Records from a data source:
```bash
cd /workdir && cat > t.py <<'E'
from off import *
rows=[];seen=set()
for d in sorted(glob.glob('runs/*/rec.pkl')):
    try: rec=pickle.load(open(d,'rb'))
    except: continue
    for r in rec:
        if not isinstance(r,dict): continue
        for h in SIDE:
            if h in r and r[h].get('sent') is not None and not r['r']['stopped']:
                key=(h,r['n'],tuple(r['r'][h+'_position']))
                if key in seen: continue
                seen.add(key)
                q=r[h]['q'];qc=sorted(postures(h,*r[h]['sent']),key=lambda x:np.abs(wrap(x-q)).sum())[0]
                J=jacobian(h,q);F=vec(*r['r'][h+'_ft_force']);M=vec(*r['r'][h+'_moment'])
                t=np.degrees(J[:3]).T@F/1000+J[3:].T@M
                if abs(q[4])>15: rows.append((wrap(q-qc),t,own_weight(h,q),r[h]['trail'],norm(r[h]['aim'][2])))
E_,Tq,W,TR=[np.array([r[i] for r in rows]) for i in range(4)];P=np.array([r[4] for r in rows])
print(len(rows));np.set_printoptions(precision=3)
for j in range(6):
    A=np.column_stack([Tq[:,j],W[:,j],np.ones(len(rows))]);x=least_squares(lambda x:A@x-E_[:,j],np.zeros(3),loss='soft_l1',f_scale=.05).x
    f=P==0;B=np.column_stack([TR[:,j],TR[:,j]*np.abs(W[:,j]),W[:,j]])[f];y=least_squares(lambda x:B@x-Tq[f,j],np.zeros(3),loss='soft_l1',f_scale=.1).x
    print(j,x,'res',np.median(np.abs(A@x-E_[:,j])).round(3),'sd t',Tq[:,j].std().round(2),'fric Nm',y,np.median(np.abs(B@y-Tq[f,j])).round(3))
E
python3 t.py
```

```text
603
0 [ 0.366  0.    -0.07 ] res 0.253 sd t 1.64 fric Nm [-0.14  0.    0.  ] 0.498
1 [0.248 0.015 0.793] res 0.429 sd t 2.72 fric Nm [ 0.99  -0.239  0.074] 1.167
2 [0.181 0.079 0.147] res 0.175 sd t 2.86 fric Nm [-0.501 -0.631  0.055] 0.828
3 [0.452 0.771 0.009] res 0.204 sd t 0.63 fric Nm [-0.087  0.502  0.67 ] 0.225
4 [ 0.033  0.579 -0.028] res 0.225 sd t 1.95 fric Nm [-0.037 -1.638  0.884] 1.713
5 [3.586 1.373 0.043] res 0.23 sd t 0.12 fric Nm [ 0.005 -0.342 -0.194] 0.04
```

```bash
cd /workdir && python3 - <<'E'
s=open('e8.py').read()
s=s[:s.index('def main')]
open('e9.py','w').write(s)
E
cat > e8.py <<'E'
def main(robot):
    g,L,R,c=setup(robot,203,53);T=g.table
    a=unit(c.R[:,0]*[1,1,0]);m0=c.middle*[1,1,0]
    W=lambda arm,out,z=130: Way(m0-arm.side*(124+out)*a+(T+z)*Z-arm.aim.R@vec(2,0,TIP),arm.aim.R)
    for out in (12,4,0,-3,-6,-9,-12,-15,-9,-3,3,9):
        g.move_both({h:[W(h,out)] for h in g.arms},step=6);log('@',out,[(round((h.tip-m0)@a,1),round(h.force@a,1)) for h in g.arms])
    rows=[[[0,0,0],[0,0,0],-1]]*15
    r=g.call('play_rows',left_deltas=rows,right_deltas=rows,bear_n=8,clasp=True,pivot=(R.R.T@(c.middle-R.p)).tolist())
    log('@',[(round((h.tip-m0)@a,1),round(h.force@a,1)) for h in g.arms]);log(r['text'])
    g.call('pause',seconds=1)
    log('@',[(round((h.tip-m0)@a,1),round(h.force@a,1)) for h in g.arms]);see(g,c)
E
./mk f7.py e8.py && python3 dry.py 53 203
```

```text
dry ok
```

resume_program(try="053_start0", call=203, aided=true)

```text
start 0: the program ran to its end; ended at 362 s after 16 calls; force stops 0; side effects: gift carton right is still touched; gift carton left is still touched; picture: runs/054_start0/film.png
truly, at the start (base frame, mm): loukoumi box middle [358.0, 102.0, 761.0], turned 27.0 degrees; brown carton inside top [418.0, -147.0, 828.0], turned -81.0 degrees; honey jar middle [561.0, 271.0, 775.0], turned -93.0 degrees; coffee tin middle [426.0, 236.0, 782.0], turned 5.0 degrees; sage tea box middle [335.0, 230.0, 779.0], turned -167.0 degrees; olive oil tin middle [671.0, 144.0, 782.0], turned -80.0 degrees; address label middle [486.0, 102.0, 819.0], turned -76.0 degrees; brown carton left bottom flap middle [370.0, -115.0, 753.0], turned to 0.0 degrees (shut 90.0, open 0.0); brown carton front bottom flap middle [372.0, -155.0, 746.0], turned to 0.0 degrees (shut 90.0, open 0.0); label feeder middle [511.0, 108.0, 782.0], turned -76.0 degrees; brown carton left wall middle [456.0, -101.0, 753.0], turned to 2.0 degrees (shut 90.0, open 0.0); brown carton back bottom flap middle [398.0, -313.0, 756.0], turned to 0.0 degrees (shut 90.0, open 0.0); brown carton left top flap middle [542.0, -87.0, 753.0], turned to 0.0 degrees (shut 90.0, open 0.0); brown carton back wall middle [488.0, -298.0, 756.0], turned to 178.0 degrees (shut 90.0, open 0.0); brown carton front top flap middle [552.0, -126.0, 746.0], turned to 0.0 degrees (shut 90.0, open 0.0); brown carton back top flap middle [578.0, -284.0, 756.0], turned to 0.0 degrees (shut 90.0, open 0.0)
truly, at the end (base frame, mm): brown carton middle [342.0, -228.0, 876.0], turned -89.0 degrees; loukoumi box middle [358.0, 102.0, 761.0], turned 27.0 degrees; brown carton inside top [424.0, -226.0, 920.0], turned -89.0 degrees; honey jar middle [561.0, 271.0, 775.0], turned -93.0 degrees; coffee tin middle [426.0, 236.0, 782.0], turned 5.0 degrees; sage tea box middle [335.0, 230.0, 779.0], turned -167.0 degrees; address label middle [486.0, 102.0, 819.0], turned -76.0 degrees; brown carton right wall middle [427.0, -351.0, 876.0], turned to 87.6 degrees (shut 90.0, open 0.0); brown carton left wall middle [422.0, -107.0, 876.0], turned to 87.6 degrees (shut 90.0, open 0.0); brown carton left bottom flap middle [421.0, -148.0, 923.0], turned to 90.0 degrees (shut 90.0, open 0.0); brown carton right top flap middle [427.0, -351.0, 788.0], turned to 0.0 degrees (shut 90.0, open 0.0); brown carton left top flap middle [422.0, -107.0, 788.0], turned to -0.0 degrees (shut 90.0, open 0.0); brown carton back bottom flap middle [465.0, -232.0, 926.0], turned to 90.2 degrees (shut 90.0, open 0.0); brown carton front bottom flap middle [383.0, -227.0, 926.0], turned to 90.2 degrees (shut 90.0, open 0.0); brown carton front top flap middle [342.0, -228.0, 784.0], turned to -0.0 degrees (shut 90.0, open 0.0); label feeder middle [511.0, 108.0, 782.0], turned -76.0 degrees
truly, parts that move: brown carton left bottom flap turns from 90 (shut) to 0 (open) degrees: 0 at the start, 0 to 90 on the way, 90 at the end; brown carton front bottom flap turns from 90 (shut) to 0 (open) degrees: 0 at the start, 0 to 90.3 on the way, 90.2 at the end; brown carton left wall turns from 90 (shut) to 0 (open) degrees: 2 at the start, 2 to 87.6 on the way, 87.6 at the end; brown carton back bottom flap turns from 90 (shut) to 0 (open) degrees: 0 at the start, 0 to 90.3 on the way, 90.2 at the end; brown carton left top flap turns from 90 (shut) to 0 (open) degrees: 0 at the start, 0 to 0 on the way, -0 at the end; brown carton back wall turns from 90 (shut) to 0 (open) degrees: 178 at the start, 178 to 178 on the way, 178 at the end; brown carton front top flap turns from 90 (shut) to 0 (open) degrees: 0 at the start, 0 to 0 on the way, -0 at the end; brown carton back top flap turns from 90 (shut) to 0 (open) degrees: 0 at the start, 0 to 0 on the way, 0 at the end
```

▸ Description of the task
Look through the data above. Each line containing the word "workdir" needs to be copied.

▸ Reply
cd /workdir && cat > t.py <<'E'
cd /workdir && python3 - <<'E'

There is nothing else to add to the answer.